さてオバマ政権の4年後、政権与党に返り咲いたアメリカ民主党はアレクサンドリア・オカシオ・コルテスを中心にかなり野心的である法案を提出します。オバマがイマイチ浸透できなかったグリーン・ニューディール政策です。今後火力発電をやめ、太陽光や風力発電に「100%」切り替える。交通手段をさらに近代化させ、製造業、農業での二酸化炭素削減のために技術革新を行う。住宅建設も環境に配慮されたグリーンビルディング化、土地保全の拡大。これによって失業される労働者に配慮して経済保護政策、社会保障の充実、就労訓練、さらに新しいグリーン職場による雇用創出などあまりにも大きすぎるオバマ政権以上のものを提言しました。だから現代貨幣理論で財政赤字は気にしないというスタンスを取ったのですが、今回はその話は本筋ではないので一旦おいておきます。これらの法案は国際環境NGOのグリーンピースやシエラクラブなどが支援しましたが、大幅に修正はされたもののバイデン政権において、これら法案は可決され20万件を超える雇用の創出、3000億ドルの投資が行われています。これはバイデン政権の功績の一つでしょう。懸念点は後のトランプ政権がどのようなスタンスなのか分からないことですが。

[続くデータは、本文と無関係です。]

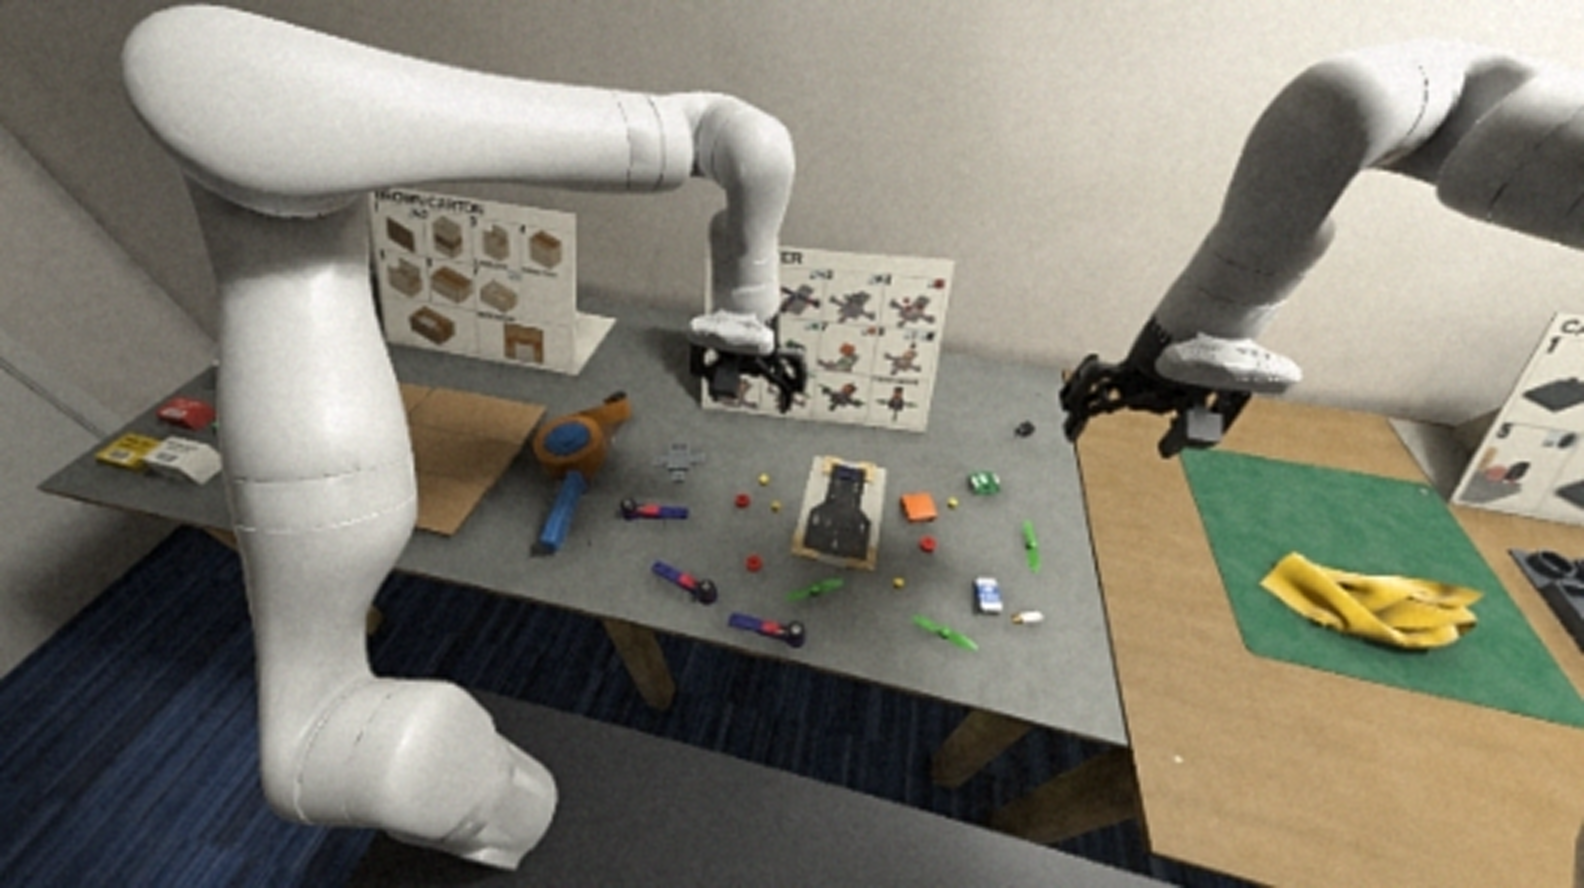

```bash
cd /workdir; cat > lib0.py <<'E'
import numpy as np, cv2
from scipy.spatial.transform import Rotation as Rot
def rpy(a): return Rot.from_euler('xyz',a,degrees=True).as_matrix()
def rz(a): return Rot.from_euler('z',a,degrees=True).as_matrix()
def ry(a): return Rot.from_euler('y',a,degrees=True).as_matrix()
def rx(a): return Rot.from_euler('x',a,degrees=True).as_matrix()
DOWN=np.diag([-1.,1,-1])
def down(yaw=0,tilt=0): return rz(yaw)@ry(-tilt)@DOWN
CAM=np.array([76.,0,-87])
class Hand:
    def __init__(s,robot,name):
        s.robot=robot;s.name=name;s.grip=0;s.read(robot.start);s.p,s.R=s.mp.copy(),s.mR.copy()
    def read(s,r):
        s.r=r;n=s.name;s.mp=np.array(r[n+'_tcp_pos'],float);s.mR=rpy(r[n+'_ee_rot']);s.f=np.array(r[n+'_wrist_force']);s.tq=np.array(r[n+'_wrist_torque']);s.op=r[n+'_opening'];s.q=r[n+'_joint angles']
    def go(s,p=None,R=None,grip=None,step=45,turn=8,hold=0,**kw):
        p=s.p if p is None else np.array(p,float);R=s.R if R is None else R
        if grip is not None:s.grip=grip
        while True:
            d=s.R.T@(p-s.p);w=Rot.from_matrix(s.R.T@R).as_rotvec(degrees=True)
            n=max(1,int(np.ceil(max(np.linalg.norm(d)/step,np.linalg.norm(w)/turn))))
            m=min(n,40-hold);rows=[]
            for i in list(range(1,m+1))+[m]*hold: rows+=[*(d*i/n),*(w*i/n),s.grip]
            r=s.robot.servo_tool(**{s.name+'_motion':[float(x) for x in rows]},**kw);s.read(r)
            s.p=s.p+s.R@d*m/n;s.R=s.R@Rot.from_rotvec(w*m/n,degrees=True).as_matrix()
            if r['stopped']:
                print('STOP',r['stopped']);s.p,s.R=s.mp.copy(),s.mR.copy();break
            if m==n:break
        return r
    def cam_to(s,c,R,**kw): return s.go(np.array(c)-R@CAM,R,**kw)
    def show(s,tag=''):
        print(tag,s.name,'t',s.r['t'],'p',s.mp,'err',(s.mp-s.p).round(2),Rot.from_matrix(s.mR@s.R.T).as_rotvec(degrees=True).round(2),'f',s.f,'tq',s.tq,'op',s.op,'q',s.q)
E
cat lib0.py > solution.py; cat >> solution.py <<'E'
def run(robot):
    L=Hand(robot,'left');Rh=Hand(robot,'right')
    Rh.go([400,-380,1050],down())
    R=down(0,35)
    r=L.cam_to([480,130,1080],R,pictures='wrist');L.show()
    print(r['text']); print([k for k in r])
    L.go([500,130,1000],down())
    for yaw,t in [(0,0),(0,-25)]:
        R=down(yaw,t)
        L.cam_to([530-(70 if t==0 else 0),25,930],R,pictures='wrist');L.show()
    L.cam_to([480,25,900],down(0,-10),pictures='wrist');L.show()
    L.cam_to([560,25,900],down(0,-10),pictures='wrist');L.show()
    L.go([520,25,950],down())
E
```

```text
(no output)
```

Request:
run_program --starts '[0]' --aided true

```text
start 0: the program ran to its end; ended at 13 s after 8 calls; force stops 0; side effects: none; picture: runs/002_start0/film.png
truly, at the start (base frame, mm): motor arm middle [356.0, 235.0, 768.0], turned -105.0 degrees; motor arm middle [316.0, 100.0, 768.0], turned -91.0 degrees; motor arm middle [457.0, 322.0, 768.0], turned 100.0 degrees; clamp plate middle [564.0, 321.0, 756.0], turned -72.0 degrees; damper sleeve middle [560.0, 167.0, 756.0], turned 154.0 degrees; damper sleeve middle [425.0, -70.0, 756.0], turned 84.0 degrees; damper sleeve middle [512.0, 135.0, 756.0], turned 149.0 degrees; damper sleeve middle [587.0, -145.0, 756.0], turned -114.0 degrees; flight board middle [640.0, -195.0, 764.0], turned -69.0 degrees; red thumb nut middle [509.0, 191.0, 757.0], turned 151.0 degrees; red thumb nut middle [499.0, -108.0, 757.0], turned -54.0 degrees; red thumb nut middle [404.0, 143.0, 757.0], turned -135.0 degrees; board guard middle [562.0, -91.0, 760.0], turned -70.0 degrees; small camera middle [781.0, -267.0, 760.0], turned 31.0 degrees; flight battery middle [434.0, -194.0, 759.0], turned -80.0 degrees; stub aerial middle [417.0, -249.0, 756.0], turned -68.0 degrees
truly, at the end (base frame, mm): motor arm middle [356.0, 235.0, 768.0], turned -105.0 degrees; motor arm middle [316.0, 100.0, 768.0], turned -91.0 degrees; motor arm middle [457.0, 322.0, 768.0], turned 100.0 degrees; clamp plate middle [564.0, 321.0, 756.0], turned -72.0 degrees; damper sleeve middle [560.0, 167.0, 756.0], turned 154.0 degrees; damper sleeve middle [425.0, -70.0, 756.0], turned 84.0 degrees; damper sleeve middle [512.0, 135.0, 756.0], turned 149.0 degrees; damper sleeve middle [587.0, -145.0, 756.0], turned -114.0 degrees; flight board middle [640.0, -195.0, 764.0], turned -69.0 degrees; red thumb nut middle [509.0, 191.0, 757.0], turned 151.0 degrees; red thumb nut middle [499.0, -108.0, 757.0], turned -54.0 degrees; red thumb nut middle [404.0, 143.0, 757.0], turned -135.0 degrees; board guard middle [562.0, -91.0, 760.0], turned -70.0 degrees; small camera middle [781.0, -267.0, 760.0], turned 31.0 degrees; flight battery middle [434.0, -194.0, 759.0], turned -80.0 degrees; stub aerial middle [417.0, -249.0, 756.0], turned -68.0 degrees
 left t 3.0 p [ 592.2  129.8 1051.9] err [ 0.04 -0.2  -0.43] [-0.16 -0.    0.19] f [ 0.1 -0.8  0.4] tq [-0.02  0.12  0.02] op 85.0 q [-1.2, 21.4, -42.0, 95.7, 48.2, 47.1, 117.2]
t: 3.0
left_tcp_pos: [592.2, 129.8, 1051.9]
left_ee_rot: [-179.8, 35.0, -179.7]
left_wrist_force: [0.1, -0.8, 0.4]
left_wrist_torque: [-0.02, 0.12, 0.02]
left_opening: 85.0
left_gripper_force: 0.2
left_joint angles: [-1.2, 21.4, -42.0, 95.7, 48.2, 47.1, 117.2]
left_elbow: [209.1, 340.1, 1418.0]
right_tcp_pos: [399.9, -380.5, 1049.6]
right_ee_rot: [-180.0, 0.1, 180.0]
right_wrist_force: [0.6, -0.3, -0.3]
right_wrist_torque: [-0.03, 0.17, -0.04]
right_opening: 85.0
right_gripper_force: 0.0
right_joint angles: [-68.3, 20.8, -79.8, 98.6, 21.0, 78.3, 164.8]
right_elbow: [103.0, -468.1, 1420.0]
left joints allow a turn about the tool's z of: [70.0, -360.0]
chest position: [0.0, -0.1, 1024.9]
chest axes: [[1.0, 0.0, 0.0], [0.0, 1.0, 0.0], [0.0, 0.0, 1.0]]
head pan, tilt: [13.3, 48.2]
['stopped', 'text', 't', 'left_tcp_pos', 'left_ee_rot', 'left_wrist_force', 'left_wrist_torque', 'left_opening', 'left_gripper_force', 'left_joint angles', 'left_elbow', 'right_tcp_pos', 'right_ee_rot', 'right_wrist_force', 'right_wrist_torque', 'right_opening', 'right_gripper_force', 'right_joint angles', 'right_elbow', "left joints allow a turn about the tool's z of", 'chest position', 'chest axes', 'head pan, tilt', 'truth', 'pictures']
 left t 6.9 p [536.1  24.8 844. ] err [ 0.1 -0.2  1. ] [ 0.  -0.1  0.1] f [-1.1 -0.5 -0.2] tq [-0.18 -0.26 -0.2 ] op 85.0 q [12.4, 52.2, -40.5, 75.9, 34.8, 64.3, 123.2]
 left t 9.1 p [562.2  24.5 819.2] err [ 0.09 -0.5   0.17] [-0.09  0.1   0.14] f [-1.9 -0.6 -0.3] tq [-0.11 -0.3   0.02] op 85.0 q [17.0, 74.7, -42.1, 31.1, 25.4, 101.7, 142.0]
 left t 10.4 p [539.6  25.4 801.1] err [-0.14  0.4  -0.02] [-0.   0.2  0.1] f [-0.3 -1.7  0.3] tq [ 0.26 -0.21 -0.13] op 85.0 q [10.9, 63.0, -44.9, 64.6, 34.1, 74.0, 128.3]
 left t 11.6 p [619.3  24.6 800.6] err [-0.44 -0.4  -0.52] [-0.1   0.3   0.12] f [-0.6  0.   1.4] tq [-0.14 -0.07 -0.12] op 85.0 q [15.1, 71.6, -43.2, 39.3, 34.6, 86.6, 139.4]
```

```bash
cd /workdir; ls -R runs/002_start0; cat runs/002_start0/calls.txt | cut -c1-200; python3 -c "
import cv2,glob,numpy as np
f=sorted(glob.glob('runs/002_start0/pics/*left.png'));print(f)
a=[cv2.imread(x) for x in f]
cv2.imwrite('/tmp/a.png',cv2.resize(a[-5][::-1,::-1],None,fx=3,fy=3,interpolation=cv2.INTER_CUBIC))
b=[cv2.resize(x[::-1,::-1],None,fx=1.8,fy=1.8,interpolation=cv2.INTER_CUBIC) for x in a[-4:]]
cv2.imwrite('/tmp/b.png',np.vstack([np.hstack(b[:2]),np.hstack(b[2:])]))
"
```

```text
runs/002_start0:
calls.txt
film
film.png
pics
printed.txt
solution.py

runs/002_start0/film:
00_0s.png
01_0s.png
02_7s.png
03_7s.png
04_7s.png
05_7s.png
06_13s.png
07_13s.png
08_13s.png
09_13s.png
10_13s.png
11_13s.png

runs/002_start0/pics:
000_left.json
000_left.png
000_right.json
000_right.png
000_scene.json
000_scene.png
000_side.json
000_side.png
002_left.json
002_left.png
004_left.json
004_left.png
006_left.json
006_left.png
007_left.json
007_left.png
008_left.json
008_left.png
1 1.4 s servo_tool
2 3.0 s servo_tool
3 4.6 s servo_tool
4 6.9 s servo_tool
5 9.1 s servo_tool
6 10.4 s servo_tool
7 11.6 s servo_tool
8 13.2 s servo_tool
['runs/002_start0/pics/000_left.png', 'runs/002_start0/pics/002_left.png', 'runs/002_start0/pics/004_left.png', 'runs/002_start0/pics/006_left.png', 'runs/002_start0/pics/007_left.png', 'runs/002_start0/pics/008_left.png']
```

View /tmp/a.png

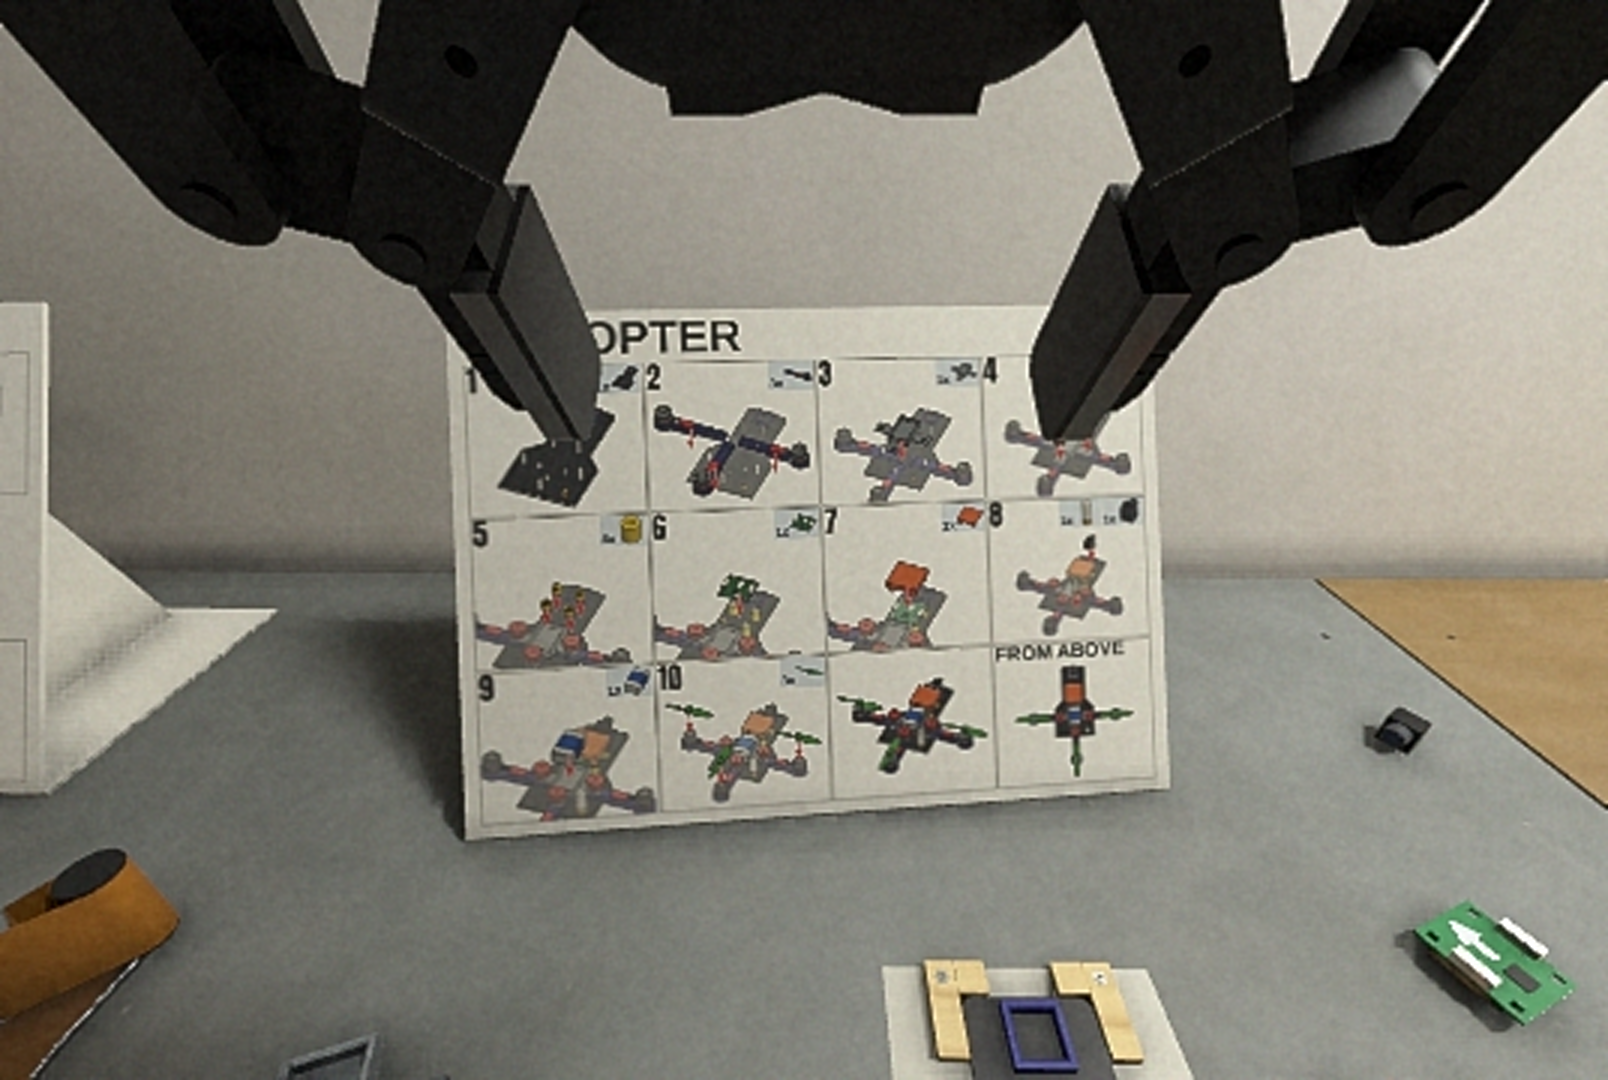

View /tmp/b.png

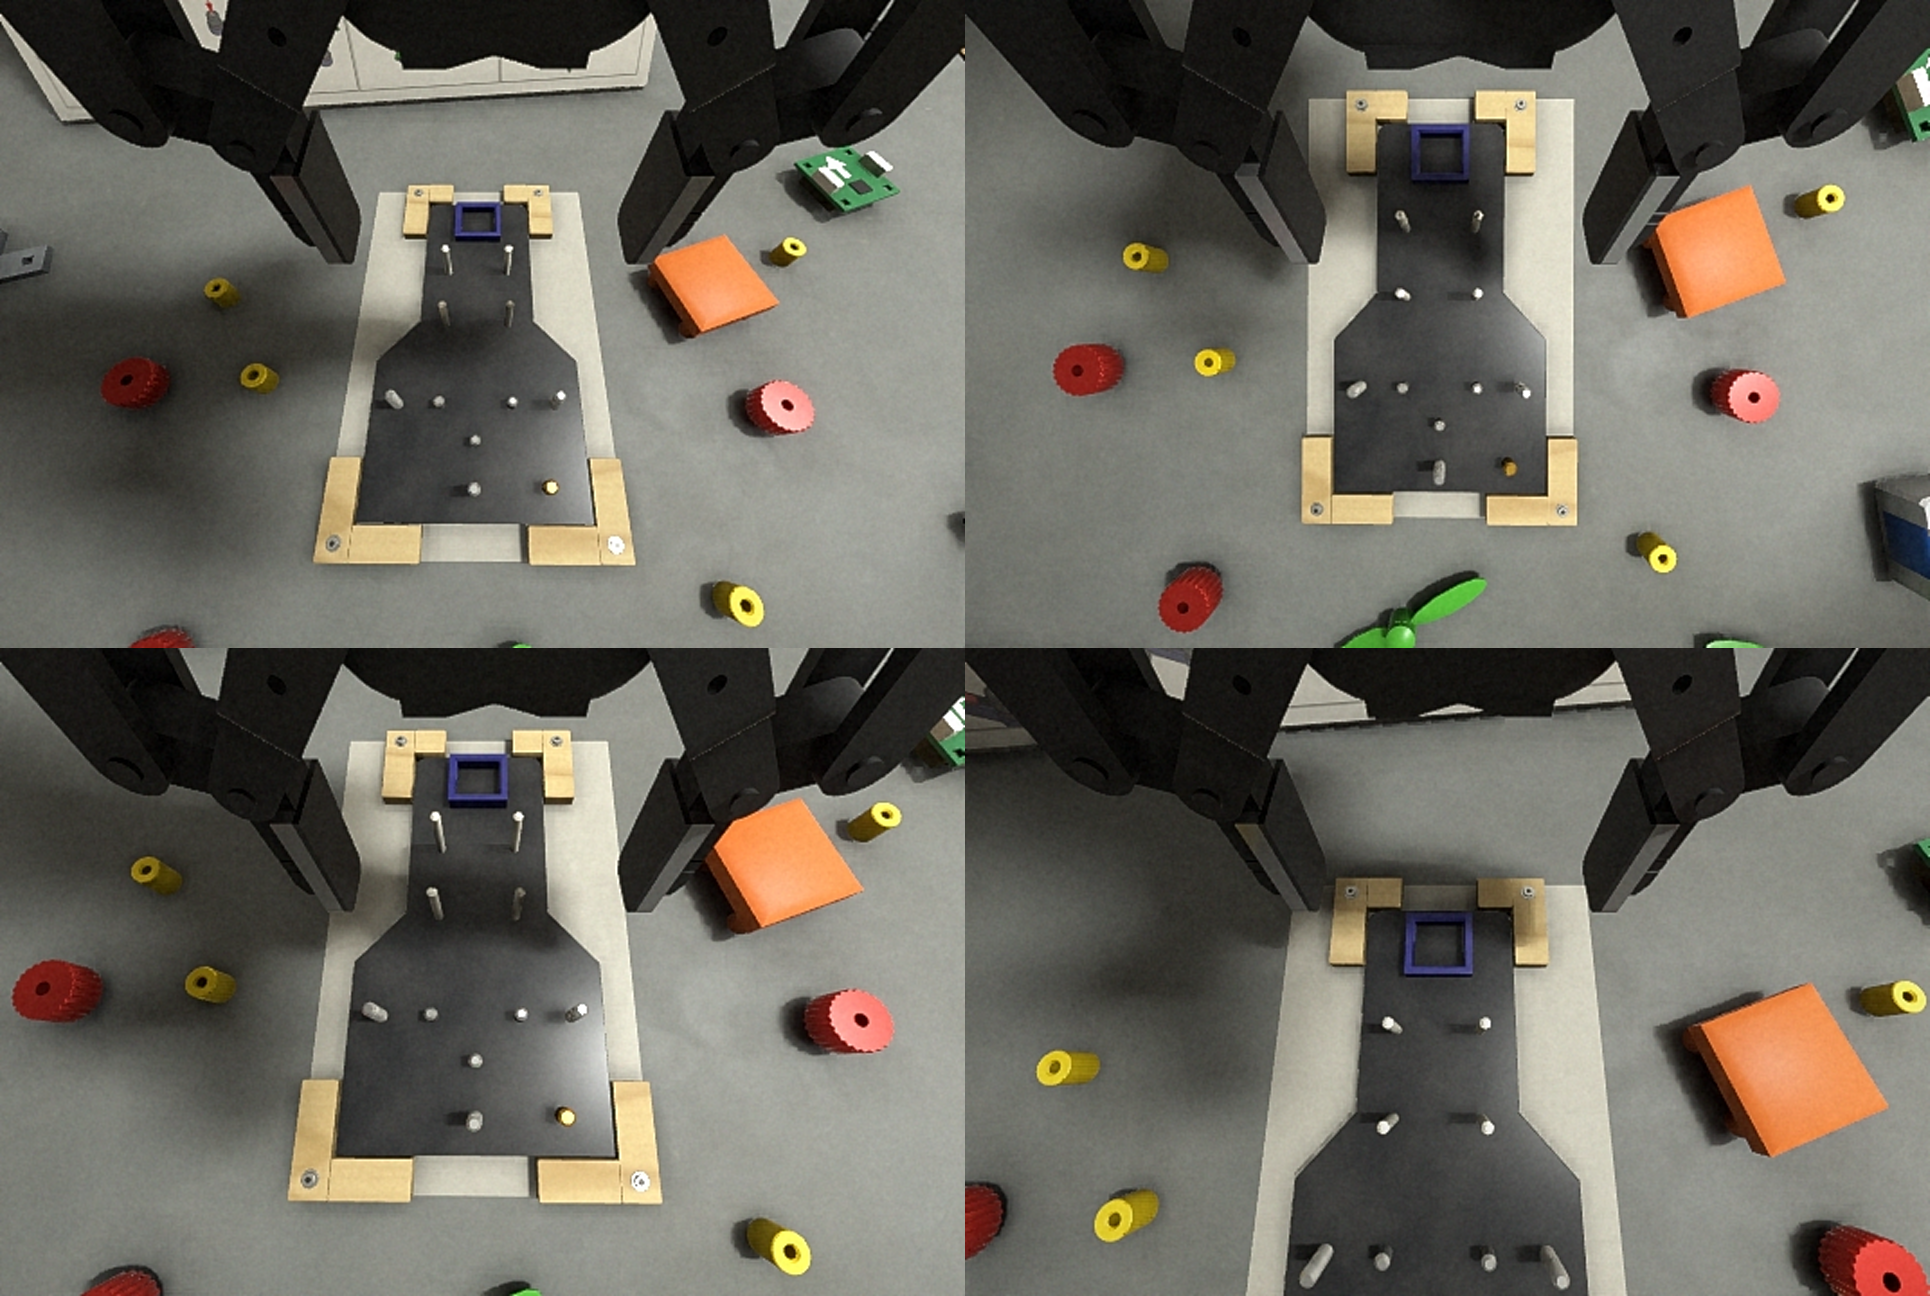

さてこうした環境政策に配慮した職場づくり、雇用の創出はアメリカだけではなく全世界でも行われつつあります。例えばブラジルであれば、牛肉事業者にはカーボンニュートラルで作られたものには認証マークを発行することを提案しています。オーストラリアでは「グリーン・ゴールドラッシュ」という政策を打ち出し、約3兆円規模の投資を行っています。しかしここで疑問に思うはずです。日本は?
日本グリーンニューディール構想?
日本では2009年に「緑の経済と社会の変革」という日本版グリーンニューディール構想がありました。覚えている人はいますでしょうか?基本的に今までやっていた環境政策を焼き直しただけの文章と言われていました。しかし、海を超えたオバマ政権が大々的に打ち出しているので、やらなくてはならない。時の環境大臣は麻生政権下の斉藤鉄夫でした。お察しの通り麻生政権はその8ヶ月後に瓦解。そうした話を民主党政権も引き継ぎましたが、あの相次ぐ権力闘争を見ていたら環境に投資するなどの発想は出ないでしょう。原子力発電の大事故も影を落としました。後に菅直人は環境投資に予算を割きましたが、どれほど効果があったのか今はまだ結果は出ないでしょう。案外この後芽が開くかもしれません。しかし、雇用対策になったのか?日本でも120兆円の予算と雇用を280万人創出すると当初はうたわれたものです。
ただ環境政策は今後どんどんシェアが増えていく事は間違いないです。既存の企業も環境対策に人員を割かねばいけない時代に突入しました。我が親会社でも、なんだか色々やっています。環境対策で雇用を生み出しているかどうかを尋ねられたら私はイエスと言いますね。どんな企業でも環境について考えることで、給与を頂いている人もいます。現状企業では、アップルをはじめ、そのイメージアップを兼ねて全て太陽光など全て自家発電で賄うという企業も出てきています。民間需要だとまだまだ難しい側面がありますね。そのための技術革新でしょう。何はどうあれこのまま何も考えずに火力発電に頼り切るという未来も現状想像ではできません。長い目で見ないといけません。
案外再生エネルギーに関しては自民党に多くの支持者がおり(新しいビジネスだという思惑もあるかもしれませんが)麻生太郎がその代表格です。(麻生グループは石炭で大きくなった企業ですが、最近再生エネルギーのグループ会社もあるそうです。元総理の親族が行う太陽光発電の会社だと聞けば、なんだか思惑もありそうですが)こうした面は保革問わずに行ってほしいですね。これは日本の未来に繋がる事ですから。